When Globechain started, the reuse market was a very different beast and Al-Karooni as a result experienced lots of criticism of the circular economy model. “People would tell me that it wasn’t a real business, but for me failure wasn’t an option. Now the circular economy market is worth £5 trillion. We have challenges every day because we’re leading into the unknown and need to be confident and believe in what we’re doing.”

Globechain has since featured in Forbes magazine as a ‘Start-up to watch in 2019’ and is also mentored by eBay. As a result, the company expanded into Germany last year, adding to its network in France, Spain and The Netherlands. It is also growing in the US, which Al-Karooni describes as a ‘global yet local’ service.

Charities signed up to the marketplace also reflect this global outlook. For example, many African charities have received sizeable donations due to legal variance. Where UK corporations are not allowed to take on medical equipment, such as crutches, patient beds and saline solution, African charities have no such guidance and can therefore use the equipment to create more medical infrastructure.

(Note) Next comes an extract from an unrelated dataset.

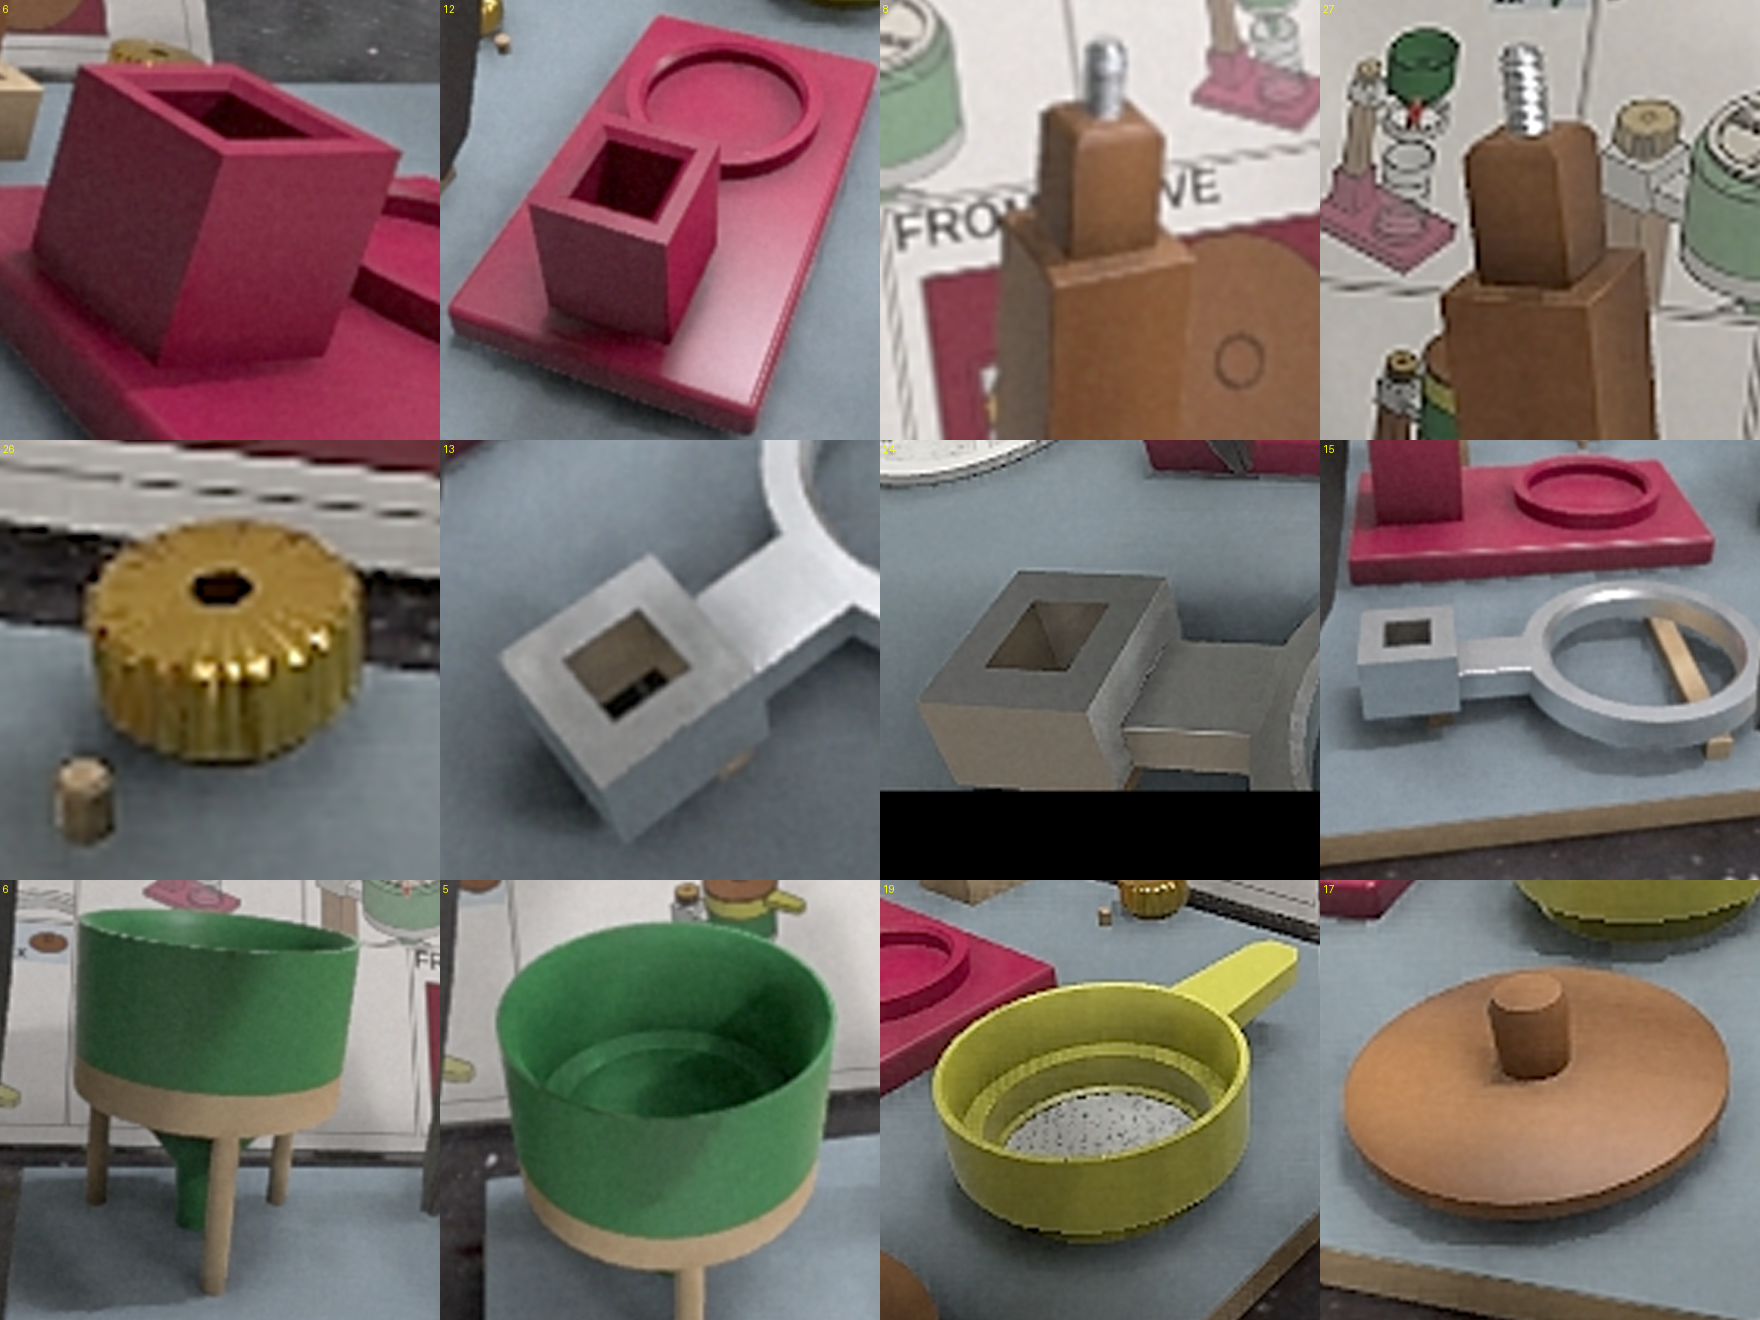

Al-Karooni adds: “It’s not waste, it’s an asset and could be someone’s life going forward. It’s been amazing to see a little idea take up, and we do often forget as business people the impact it can make. We’re stopping medical equipment from being incinerated and instead kitting a hospital out.”


Circular future

As for future challenges, Al-Karooni is deciding to focus on the positives Brexit could bring to Globechain, despite widespread market criticism from other areas of the sector. “I do have concerns as most of my team are European, plus we’re going to go into Europe; it’s how that is going to affect legislation and policy on reuse. But we are a marketplace so we don’t have assets – therefore we are scalable.”

She is also equally optimistic about the potential of working with waste companies rather than viewing them as competition. She says: “There is some really clever technology in the recycling world and people are moving away from the classic recycling model. Now we’re seeing waste companies come to us and ask us for our data because it’s not the same as theirs, so it’ll be interesting to see how they can change their models.

“There’s also some amazing Waste to Energy companies, but for them to take on smaller volumes, it’s much more of a challenge. So we are interested to see where we could partner up or own something ourselves. We aim high, but our members are also getting more sophisticated. They will certainly change as the circular economy advances.”

Globechain represents a sea change in new enterprises set to disrupt the traditional waste market, and is one of a growing number of businesses moving into the circular economy field. It is now up to the traditional market behemoths within the market to adapt their business models and begin to offer new services to their clients, learning from those who are utilising digital platforms to boost their offerings.